Moczik Gabor put forth on 3/28/2011 12:01 AM:
> Stan Hoeppner wrote:
>> We bought DB25 plugs in bags of 100, and used spooled CAT5 as the noise
>> rejection is many times that of CAT3, allowing greater distances across
>> sprawling warehouses.
> 
> RS-232 uses single-ended signaling and requires shielded cable, twisted
> pair doesn't help either. 

Interesting to see you state this, considering the experience of many IT
folk stuck supporting legacy serial terminals and printers proves the
opposite to be true.  Back in 1996/7 I worked for such a legacy
equipment using company, a chemical producer in St. Louis.  We were
routinely (weekly) making 200+ ft. CAT5 UTP (24 AWG solid plenum cable)
runs across warehouses and production buildings.  The connections were
between RS232 Wyse terminals, thermal label printers, and ethernet
terminal servers at 9600 bps, using 3 conductors, one twisted pair
(orange/white-orange) and one single conductor of another pair (green)
for ground.  We could reliably run 115,200 bps on runs up to 50 ft.
using CAT5 UTP.  The cables distances we routinely achieved were
obviously many times the RS232 spec maximums.

> The common-mode noise rejection of twisted
> pair only works if the signals connected to a balanced input receiver.
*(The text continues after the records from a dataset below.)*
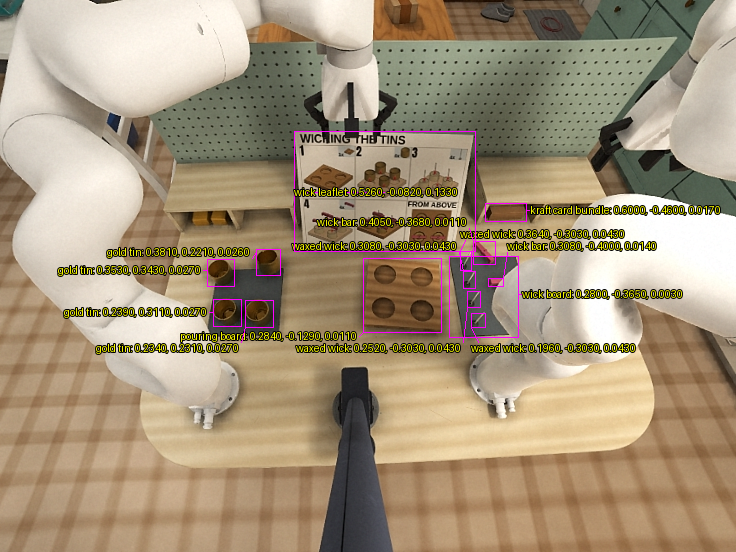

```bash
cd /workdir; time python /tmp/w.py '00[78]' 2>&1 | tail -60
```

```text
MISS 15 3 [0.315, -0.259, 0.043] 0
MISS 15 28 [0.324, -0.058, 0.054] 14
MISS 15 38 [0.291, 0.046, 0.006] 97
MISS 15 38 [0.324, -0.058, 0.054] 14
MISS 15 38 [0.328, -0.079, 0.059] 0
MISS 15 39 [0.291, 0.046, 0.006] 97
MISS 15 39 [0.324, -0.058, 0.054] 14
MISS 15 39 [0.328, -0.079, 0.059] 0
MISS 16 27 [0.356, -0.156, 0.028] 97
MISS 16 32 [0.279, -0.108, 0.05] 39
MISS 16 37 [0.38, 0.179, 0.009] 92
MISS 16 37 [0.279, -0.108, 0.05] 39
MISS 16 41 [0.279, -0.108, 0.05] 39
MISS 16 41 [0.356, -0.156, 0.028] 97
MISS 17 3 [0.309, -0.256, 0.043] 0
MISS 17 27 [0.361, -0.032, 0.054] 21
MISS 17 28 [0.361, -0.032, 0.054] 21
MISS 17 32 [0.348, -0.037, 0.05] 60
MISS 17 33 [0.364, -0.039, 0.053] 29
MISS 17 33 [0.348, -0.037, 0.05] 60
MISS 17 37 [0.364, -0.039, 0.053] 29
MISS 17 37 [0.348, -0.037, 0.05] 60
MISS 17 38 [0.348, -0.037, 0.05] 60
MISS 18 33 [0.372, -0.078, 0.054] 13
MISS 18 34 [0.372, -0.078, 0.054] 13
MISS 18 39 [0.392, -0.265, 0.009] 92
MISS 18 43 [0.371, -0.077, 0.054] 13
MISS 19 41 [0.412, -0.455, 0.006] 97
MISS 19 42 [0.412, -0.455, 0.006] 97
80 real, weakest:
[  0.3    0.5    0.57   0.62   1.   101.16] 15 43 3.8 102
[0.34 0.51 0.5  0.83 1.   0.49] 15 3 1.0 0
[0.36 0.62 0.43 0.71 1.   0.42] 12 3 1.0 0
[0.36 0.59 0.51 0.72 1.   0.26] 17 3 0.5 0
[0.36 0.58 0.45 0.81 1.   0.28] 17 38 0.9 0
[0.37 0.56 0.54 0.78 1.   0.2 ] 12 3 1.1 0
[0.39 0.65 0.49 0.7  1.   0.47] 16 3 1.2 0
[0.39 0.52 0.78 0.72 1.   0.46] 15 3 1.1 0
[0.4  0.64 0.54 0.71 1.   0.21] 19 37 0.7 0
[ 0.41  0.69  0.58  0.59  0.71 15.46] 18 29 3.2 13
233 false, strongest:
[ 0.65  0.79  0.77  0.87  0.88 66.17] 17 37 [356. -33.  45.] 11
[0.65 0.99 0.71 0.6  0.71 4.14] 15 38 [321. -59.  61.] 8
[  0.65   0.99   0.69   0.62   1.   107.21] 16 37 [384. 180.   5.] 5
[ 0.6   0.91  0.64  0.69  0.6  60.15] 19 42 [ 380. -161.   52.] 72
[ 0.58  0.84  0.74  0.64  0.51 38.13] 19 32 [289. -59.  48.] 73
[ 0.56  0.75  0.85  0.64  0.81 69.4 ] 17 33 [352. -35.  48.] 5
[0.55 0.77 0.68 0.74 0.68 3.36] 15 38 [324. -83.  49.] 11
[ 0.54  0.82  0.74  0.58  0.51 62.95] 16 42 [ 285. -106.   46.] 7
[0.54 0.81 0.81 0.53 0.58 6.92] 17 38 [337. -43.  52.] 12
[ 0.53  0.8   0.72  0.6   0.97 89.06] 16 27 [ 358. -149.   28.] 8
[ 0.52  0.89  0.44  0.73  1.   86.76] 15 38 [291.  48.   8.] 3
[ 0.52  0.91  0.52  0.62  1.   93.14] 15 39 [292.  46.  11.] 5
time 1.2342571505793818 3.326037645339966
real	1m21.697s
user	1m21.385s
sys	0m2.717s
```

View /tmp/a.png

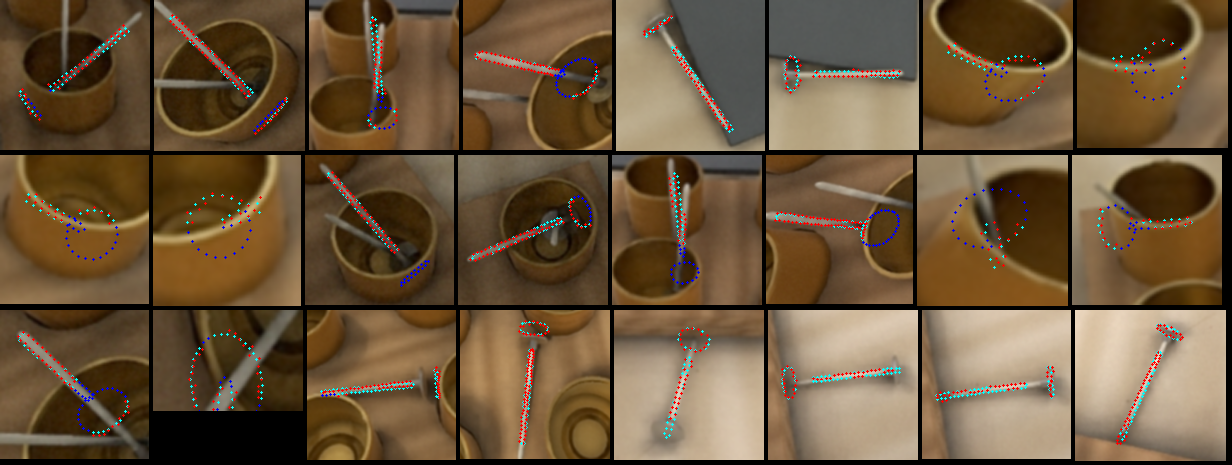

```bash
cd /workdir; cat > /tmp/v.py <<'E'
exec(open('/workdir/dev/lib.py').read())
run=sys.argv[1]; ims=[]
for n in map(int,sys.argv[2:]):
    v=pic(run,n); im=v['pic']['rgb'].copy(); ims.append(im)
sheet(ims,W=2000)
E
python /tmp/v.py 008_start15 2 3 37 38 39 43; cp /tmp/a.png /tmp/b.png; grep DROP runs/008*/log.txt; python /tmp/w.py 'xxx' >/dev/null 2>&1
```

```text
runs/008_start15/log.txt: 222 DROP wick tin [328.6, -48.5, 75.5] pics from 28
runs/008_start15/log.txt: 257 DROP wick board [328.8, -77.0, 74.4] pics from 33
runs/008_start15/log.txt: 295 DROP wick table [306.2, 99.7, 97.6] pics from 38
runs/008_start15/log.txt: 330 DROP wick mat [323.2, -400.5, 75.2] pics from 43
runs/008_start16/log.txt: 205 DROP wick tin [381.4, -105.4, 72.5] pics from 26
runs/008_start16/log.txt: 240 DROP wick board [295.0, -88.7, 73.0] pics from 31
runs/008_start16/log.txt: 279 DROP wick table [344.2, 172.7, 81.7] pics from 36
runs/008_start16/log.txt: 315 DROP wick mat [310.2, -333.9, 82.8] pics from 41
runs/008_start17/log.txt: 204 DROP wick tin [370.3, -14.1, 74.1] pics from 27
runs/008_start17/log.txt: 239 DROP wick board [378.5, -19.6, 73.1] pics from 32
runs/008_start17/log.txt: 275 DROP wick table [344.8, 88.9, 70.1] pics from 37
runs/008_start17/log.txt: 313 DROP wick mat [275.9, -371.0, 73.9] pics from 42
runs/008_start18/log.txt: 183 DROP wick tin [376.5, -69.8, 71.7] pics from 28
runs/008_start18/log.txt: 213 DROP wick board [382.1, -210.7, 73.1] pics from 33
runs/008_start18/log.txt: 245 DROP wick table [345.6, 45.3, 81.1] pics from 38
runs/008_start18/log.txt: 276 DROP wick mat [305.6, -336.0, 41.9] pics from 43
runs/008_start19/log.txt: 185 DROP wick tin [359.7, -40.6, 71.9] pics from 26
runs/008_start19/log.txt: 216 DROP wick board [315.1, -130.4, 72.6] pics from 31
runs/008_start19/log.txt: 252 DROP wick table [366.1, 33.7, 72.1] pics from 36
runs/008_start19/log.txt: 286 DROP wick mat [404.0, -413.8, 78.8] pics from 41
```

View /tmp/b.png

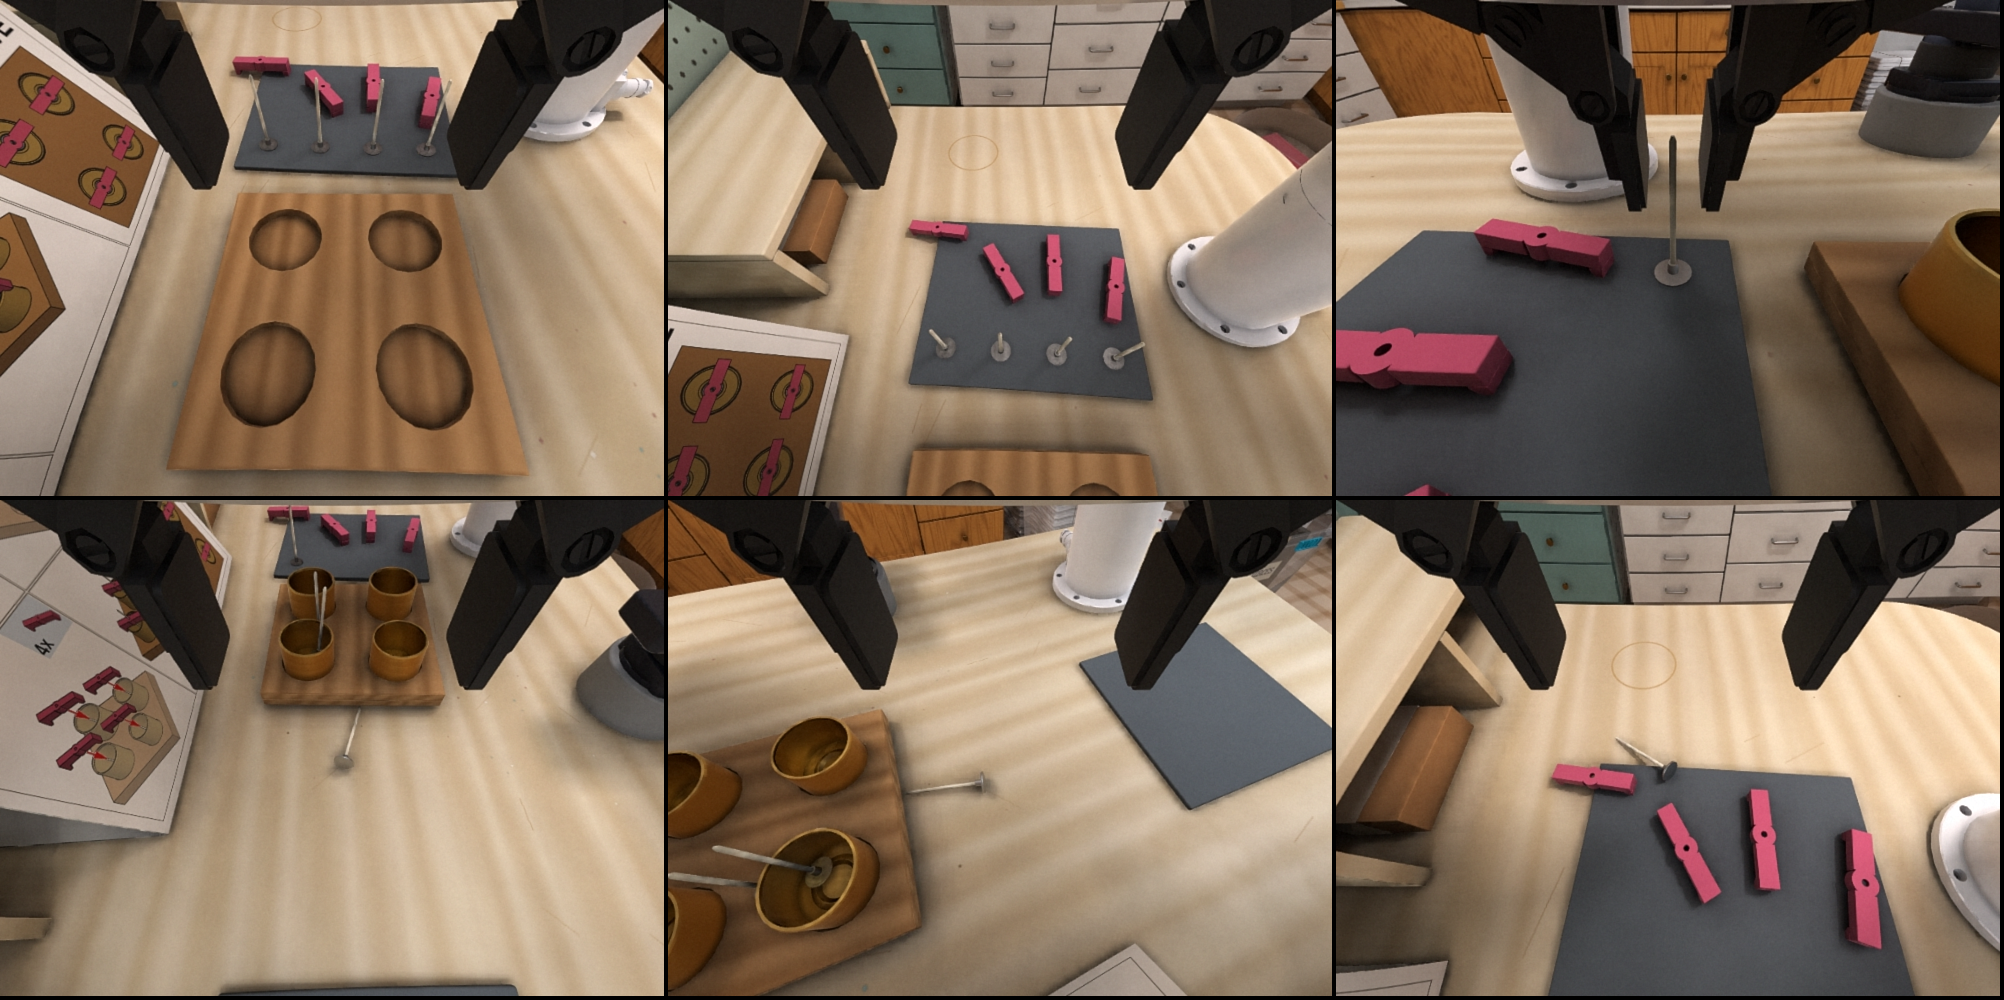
Twisted pair cabled achieves its rejection performance against EMI/RFI
simply due to its design, not whether the signal is balanced or not.  If
any non-negligible length of the cable is in proximity to a noise
source, having twisted conductors minimizes the potential pick up area
of any one conductor.

The single largest user of twisted pair cable, its inventor and
progenitor actually, was AT&T (the old monopoly AT&T), now known as many
different companies after the 1980s breakup of the AT&T monpoly and the
creation of the "baby Bells", now known as Verizon et al.  CAT1 and CAT3
UTP have been used for telephones for more than 6 decades, and I'm
pretty sure everyone knows telephones don't use balanced signals.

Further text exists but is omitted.